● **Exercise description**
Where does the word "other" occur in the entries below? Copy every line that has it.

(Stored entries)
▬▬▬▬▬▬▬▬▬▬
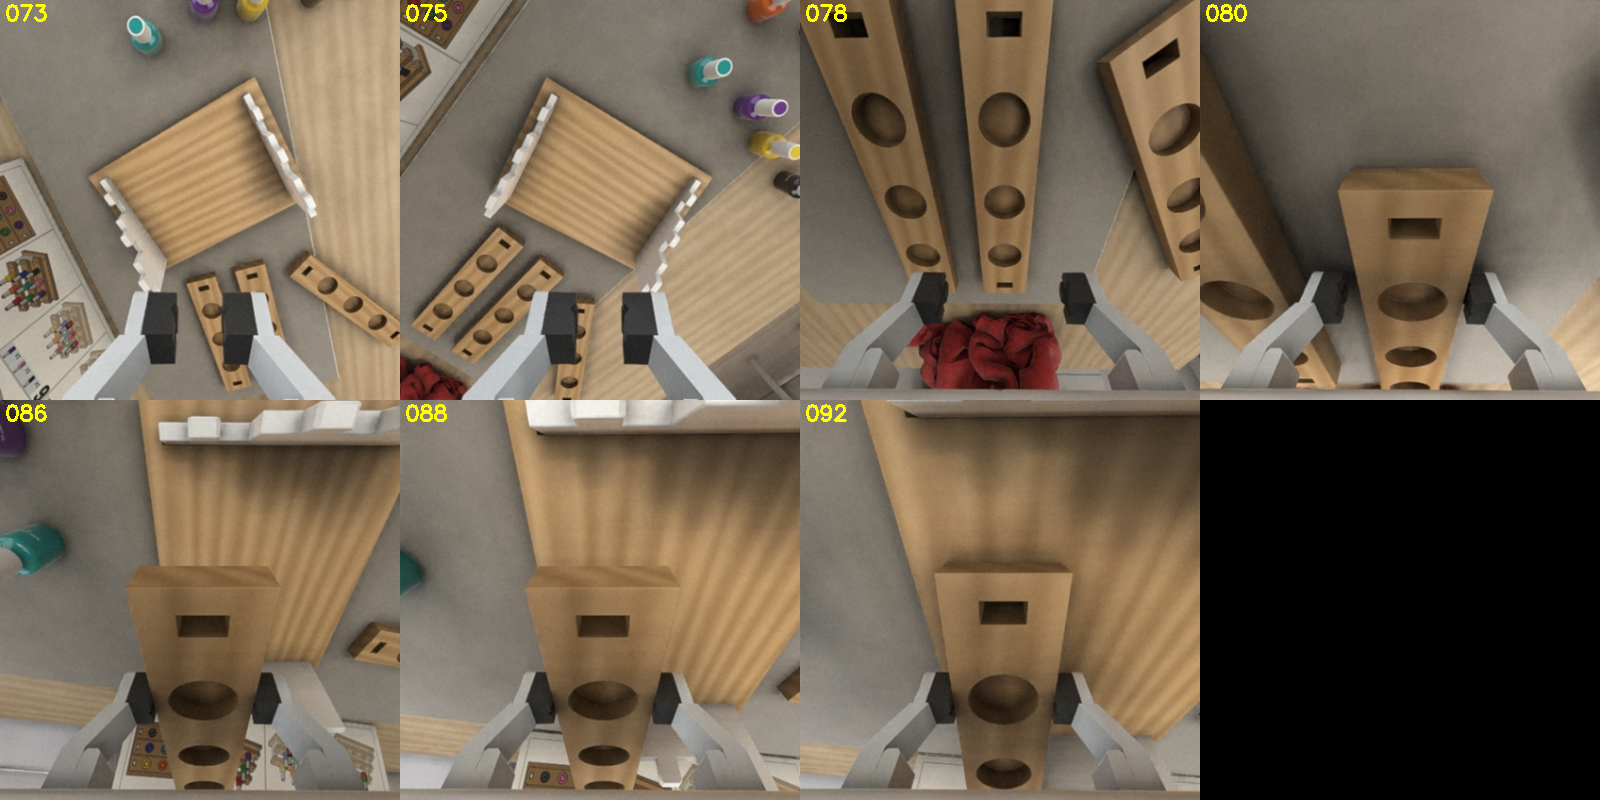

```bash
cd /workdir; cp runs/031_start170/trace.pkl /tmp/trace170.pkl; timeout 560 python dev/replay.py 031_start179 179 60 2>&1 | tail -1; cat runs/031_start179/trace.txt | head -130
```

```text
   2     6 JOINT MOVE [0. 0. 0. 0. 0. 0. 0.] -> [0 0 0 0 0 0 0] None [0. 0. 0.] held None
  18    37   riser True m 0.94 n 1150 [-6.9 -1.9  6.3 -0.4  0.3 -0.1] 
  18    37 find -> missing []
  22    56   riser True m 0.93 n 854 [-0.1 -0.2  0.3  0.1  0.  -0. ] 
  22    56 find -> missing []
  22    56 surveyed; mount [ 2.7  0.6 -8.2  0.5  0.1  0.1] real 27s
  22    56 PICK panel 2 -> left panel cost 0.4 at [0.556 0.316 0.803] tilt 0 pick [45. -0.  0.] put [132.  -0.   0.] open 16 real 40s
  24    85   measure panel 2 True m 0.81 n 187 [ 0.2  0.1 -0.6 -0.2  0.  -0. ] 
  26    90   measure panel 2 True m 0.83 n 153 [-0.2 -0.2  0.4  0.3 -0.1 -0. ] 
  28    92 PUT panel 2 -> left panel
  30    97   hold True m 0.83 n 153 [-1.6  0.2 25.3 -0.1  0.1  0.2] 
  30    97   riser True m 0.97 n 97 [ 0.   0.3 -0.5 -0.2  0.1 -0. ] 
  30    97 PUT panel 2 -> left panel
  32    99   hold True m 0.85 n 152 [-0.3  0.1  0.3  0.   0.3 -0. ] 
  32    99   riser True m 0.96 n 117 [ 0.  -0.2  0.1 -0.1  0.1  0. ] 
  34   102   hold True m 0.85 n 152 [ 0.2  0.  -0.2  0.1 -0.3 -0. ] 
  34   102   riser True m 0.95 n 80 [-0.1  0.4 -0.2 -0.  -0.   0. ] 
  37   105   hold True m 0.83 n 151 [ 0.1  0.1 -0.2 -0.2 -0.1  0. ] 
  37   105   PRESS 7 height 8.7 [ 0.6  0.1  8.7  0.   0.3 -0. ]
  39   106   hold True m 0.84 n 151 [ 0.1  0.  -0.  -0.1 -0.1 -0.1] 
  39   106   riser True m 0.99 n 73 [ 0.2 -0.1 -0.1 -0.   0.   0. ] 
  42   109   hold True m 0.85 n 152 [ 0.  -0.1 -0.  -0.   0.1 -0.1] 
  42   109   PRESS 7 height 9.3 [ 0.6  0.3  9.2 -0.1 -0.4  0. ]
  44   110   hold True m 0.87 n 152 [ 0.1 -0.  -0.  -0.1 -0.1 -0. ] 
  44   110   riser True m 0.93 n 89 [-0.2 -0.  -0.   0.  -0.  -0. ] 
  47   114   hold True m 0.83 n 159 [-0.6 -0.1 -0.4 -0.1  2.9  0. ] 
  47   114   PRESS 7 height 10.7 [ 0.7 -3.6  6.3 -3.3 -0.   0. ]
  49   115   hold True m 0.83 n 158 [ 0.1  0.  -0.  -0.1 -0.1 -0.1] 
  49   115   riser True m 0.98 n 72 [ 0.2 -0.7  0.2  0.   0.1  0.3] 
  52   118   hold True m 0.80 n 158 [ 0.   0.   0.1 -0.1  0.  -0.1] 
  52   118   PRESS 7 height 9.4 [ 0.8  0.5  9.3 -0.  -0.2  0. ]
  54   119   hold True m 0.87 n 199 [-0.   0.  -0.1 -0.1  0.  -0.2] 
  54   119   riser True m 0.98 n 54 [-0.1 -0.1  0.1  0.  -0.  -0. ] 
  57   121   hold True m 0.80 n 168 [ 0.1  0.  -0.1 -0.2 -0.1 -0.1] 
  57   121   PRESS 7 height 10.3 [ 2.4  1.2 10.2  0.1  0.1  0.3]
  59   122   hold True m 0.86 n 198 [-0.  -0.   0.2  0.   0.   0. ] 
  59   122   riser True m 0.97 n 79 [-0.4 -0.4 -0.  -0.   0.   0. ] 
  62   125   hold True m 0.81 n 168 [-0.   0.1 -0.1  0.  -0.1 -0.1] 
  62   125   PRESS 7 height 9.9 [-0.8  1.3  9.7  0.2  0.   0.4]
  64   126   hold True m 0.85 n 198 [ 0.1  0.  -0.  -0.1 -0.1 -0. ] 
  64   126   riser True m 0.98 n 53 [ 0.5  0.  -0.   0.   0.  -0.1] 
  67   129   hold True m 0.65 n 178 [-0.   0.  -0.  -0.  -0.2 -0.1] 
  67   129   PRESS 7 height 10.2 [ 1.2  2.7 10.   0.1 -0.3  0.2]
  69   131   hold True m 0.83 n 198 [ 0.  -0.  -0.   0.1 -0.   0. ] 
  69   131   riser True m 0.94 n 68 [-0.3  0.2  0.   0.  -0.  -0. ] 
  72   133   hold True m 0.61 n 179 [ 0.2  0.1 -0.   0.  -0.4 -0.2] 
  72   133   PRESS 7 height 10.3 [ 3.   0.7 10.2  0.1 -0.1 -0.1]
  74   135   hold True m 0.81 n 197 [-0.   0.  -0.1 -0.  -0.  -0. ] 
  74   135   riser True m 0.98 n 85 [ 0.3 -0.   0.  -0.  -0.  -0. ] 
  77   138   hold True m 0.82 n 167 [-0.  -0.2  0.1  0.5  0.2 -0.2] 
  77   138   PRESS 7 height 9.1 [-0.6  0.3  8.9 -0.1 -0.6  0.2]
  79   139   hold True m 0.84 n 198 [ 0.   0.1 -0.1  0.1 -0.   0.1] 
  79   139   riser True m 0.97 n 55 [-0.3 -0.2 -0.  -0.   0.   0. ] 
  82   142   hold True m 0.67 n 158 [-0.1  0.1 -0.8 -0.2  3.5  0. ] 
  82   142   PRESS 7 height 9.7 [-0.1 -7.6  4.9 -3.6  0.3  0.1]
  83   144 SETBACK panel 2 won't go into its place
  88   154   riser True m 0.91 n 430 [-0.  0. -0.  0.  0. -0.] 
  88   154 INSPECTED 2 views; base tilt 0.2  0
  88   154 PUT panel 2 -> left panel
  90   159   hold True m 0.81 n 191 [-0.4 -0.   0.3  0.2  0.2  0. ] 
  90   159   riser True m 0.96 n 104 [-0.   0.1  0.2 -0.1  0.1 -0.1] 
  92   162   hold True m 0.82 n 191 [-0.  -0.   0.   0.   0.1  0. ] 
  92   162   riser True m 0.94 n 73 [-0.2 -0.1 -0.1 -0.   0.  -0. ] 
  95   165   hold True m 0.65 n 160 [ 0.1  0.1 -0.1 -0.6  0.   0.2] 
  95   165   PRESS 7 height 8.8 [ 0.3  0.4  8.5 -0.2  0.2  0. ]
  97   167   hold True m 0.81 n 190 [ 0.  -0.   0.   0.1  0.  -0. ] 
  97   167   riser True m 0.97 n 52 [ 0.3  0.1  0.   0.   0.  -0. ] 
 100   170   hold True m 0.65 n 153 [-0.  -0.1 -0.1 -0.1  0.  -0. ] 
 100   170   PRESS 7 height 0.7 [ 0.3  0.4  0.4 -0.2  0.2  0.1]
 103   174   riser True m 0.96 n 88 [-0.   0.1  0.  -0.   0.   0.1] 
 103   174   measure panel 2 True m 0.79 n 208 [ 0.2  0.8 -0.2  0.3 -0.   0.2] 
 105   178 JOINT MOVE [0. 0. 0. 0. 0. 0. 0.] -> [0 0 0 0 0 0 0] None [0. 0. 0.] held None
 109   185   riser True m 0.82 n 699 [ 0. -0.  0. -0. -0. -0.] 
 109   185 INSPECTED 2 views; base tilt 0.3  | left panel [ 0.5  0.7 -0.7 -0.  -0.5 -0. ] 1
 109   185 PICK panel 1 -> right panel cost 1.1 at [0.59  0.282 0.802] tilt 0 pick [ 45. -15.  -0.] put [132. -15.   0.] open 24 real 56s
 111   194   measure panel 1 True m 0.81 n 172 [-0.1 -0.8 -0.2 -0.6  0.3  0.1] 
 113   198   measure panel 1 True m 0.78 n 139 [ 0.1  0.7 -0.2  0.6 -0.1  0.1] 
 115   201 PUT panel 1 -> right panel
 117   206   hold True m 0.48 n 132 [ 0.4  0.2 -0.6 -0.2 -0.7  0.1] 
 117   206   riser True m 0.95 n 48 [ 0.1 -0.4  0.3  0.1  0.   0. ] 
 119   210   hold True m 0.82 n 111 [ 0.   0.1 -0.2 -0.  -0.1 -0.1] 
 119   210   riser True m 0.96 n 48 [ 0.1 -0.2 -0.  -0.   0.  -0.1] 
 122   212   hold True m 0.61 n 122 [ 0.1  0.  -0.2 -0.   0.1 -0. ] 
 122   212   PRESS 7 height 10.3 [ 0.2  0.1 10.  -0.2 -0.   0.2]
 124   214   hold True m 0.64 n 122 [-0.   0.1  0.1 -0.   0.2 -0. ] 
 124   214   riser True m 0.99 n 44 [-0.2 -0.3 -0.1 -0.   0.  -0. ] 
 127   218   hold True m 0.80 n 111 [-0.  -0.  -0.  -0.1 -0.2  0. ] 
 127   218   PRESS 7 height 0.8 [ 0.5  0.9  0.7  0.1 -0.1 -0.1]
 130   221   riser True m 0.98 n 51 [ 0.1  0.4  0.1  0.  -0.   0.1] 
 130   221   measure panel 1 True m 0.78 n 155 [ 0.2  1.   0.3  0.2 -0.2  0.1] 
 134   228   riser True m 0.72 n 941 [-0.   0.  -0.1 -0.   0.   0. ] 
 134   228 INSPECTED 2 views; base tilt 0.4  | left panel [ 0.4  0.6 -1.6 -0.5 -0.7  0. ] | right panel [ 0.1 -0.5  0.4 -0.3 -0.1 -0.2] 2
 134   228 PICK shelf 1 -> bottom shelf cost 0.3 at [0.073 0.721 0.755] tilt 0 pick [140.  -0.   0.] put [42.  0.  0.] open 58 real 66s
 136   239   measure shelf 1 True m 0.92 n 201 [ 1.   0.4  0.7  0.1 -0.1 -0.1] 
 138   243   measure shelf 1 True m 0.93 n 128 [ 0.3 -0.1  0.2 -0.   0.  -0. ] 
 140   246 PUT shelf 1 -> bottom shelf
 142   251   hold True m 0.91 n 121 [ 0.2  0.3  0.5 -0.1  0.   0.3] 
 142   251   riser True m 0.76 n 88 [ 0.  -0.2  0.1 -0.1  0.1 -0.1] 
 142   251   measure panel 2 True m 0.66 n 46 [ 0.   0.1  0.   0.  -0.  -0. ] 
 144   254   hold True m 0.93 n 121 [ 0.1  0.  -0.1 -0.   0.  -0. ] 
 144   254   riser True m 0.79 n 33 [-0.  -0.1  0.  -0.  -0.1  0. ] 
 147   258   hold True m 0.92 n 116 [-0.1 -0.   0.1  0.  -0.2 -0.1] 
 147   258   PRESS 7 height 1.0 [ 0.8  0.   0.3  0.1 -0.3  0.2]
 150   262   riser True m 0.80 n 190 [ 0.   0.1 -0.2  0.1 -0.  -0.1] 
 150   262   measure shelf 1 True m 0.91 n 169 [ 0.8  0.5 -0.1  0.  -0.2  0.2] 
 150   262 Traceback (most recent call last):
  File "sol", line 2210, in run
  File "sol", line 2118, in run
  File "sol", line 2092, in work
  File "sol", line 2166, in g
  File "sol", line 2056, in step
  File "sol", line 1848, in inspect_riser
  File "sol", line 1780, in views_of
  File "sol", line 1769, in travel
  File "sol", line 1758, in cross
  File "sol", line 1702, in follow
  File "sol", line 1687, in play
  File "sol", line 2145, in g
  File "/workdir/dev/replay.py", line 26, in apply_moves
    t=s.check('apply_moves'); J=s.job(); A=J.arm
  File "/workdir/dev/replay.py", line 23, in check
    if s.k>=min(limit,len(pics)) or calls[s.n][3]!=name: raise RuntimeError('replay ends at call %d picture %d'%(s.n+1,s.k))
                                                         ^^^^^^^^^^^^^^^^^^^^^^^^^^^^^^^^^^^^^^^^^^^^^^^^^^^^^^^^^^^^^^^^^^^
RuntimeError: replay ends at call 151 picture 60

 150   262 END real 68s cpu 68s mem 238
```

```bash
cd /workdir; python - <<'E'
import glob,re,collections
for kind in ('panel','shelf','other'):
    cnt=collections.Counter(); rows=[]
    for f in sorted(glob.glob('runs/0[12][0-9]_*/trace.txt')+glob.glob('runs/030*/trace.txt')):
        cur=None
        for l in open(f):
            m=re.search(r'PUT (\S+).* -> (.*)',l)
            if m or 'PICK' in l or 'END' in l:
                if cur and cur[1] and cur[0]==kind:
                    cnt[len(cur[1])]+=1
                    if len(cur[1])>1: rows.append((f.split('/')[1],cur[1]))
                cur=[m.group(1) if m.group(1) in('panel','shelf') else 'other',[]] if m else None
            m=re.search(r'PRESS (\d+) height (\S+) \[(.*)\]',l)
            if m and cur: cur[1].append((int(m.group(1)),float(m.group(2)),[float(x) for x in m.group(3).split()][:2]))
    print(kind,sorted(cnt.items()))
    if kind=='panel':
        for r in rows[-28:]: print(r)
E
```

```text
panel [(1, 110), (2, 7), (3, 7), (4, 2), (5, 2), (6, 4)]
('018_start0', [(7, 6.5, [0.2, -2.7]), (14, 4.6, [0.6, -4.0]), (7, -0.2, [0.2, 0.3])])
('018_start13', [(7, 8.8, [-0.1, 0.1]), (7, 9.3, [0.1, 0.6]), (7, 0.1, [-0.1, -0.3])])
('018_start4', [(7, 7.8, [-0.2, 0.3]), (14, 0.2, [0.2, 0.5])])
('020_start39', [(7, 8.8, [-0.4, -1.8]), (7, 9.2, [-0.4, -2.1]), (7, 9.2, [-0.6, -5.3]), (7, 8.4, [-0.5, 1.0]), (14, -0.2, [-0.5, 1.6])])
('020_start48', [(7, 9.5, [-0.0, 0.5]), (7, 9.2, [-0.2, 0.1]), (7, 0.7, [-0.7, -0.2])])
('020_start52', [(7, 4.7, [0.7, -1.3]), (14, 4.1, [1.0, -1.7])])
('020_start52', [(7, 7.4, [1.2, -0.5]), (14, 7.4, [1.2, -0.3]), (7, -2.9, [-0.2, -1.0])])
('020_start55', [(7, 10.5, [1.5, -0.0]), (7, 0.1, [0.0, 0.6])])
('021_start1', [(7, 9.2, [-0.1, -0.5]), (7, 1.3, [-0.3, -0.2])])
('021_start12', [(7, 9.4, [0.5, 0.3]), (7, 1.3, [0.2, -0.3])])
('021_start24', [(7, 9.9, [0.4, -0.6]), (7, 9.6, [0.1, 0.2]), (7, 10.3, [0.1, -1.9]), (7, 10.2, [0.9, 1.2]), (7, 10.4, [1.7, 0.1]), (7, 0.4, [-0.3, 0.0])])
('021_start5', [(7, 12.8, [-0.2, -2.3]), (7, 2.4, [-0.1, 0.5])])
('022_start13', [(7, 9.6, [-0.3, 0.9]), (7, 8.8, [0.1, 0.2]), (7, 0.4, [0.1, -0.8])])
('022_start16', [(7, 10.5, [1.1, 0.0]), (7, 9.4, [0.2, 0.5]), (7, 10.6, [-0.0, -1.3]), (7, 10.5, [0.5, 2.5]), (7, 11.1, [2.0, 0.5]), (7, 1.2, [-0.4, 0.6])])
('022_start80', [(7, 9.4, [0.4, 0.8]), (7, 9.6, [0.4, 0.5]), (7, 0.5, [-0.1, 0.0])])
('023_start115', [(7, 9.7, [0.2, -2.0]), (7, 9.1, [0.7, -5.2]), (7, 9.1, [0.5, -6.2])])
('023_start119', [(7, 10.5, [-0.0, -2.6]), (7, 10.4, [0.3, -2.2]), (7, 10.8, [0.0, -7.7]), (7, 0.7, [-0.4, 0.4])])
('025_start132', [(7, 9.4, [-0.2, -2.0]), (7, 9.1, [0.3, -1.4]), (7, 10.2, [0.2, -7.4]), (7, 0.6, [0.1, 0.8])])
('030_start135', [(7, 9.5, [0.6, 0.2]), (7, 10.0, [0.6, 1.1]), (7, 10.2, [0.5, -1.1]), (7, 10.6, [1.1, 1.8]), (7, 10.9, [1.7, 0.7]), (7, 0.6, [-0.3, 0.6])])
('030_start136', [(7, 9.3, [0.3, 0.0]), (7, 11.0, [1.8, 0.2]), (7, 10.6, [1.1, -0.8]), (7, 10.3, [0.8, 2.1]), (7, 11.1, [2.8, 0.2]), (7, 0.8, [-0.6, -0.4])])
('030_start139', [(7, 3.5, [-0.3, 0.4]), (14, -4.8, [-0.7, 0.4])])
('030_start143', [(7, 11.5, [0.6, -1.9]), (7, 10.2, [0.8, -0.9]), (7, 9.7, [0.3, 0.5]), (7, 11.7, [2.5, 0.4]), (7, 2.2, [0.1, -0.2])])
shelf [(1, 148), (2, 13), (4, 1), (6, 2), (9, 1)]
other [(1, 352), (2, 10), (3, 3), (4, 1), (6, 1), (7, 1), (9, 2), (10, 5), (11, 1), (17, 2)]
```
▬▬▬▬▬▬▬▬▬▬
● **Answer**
for kind in ('panel','shelf','other'):
                cur=[m.group(1) if m.group(1) in('panel','shelf') else 'other',[]] if m else None
other [(1, 352), (2, 10), (3, 3), (4, 1), (6, 1), (7, 1), (9, 2), (10, 5), (11, 1), (17, 2)]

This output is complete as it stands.